A) antisense nucleotide; Or

B) siRNA (siRNA).

17. the process of claim 1 wherein that the administration agonist has increased the expression of following substances:

a)RANKL；

b)TNFα；

c)TEASRL；

D) IL-1 α or β;

E) OX40; Or

f)APRIL。

18. the process of claim 1 wherein that the administration antagonist has reduced the expression of following substances:

a)RANKL；

b)TNFα；

c)TEASRL；

D) IL-1 α or β;

E) OX40; Or

f)APRIL。

19. the diagnosis immune disorders of claim 1 or the method for disease comprise binding compositions are contacted with biological sample, wherein binding compositions combination specifically:

A) IL-27, p28, EBI3 or WSX-1/TCCR;

B) conjugate of WSX-1/TCCR and gpl30; Or

C) nucleotide of coding p28, EBI3 or WSX-1/TCCR;

Particular combination with detection or definite binding compositions and biological sample.

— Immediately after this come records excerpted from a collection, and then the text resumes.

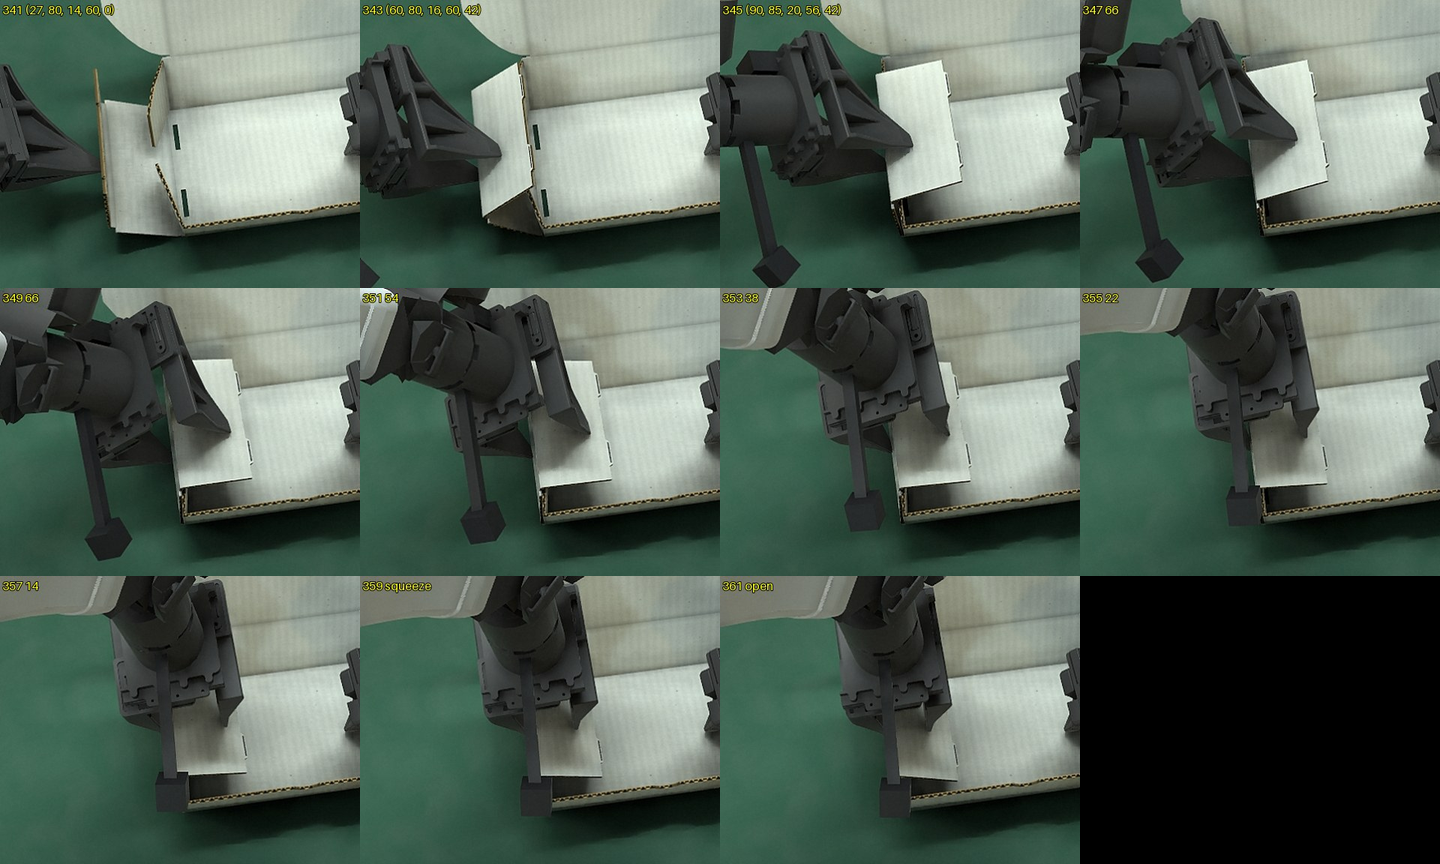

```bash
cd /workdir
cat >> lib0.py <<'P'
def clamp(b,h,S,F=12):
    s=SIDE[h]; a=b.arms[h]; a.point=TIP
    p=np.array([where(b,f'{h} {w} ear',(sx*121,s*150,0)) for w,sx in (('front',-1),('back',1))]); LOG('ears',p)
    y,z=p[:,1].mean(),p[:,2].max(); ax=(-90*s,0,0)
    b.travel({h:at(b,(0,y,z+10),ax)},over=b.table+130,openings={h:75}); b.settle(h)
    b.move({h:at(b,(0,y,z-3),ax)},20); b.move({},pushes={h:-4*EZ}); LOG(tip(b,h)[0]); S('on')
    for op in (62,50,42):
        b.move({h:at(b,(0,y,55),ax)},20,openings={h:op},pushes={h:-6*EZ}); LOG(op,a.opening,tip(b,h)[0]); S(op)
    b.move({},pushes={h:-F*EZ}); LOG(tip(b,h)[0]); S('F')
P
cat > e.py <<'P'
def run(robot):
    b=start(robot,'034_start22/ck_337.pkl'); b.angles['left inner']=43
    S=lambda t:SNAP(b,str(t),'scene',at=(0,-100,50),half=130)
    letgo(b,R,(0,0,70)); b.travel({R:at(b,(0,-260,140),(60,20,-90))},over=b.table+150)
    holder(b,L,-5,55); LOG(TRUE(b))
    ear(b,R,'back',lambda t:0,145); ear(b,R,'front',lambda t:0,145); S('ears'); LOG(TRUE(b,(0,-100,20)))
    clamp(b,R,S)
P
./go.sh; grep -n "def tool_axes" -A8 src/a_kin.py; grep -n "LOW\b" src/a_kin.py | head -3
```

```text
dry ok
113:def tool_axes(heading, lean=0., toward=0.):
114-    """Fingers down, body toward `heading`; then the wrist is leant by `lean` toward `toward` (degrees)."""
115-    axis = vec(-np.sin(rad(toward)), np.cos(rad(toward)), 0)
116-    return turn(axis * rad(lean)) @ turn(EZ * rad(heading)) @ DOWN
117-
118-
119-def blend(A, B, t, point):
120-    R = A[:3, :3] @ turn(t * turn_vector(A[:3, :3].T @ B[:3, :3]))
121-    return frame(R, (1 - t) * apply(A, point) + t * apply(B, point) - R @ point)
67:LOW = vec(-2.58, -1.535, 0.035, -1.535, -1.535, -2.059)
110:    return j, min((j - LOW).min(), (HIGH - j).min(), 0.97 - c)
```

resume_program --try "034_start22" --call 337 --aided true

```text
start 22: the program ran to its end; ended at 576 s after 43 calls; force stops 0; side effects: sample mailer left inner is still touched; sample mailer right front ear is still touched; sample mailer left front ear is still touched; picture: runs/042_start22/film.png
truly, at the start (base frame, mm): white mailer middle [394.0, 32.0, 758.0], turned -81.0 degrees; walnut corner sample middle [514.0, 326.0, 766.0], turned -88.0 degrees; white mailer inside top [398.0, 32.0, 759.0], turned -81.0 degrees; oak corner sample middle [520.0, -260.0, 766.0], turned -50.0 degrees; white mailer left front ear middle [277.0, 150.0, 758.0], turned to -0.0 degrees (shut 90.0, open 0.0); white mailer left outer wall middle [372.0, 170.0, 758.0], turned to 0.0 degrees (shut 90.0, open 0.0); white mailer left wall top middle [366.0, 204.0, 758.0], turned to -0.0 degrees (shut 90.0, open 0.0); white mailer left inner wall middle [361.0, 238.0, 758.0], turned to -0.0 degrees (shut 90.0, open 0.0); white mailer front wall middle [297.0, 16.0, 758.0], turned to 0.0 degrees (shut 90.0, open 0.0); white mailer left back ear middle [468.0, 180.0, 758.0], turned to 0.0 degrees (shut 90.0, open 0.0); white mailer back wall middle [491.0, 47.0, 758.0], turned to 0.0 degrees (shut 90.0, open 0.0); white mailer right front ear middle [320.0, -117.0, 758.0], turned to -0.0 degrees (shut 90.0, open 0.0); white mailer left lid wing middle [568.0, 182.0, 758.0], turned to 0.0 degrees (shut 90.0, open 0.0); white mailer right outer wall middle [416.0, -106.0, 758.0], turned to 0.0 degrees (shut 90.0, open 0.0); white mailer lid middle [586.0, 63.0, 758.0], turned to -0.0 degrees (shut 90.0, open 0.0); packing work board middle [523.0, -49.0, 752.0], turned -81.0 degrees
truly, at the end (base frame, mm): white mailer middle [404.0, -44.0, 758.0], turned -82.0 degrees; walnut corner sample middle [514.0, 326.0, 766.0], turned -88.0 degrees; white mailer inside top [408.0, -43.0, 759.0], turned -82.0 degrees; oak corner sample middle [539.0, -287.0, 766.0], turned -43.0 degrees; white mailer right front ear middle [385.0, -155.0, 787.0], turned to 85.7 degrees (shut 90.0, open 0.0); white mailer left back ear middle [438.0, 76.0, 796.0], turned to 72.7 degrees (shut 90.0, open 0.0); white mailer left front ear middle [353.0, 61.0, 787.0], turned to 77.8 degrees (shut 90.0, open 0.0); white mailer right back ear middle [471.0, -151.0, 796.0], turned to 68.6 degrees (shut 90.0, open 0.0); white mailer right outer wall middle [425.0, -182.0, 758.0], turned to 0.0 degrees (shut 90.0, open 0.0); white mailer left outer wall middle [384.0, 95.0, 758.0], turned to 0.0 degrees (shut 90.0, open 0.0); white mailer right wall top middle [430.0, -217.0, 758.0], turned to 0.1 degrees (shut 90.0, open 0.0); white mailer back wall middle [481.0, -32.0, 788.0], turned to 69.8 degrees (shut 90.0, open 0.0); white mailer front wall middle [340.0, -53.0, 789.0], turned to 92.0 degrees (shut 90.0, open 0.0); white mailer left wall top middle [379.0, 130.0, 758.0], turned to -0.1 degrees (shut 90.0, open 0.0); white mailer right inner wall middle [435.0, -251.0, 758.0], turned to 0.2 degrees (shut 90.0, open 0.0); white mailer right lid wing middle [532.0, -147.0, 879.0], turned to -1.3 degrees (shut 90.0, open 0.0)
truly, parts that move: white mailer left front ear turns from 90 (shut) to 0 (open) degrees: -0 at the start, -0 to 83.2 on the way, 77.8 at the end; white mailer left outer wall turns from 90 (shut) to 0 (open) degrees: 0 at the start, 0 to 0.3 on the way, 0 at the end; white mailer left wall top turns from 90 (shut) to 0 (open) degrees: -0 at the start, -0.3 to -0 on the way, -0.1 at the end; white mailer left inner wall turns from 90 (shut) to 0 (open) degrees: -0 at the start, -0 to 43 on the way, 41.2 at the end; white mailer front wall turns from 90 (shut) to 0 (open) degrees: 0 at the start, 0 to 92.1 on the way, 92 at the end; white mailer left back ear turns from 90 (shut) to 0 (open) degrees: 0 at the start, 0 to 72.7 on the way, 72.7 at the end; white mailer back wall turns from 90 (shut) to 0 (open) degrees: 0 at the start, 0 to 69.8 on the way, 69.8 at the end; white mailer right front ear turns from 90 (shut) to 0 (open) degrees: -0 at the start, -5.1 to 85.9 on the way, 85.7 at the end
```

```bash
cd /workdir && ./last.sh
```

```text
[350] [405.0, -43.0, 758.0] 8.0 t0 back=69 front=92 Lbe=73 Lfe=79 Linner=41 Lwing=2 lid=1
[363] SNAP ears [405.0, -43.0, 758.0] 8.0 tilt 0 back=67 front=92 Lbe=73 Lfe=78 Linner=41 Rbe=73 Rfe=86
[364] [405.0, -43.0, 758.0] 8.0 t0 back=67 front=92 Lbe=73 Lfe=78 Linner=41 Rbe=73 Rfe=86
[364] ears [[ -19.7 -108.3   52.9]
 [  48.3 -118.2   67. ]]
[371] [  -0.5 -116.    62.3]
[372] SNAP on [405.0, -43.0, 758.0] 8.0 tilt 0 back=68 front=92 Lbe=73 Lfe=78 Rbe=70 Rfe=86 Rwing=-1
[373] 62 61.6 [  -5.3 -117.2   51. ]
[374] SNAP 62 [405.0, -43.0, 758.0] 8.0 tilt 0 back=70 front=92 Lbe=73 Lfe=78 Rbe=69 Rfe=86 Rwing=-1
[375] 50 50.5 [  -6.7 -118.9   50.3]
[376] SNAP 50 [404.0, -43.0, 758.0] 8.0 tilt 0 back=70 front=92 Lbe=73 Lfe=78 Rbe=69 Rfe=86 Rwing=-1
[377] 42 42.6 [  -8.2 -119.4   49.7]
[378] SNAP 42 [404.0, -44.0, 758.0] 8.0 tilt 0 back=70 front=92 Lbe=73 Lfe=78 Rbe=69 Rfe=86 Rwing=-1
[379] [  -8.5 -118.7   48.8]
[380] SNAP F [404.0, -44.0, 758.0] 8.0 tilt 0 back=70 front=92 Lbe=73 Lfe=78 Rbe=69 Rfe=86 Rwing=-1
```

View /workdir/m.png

20. the immune disorders of diagnosis claim 1 or the medicine box of pathological changes comprise compartment and the binding compositions that specifically binds to following substances:

A) IL-27, p28, EBI3 or WSX-1/TCCR;

B) conjugate of WSX-1/TCCR and gpl30; Or

C) coding p28, the nucleotide of EBI3 or WSX-1/TCCR.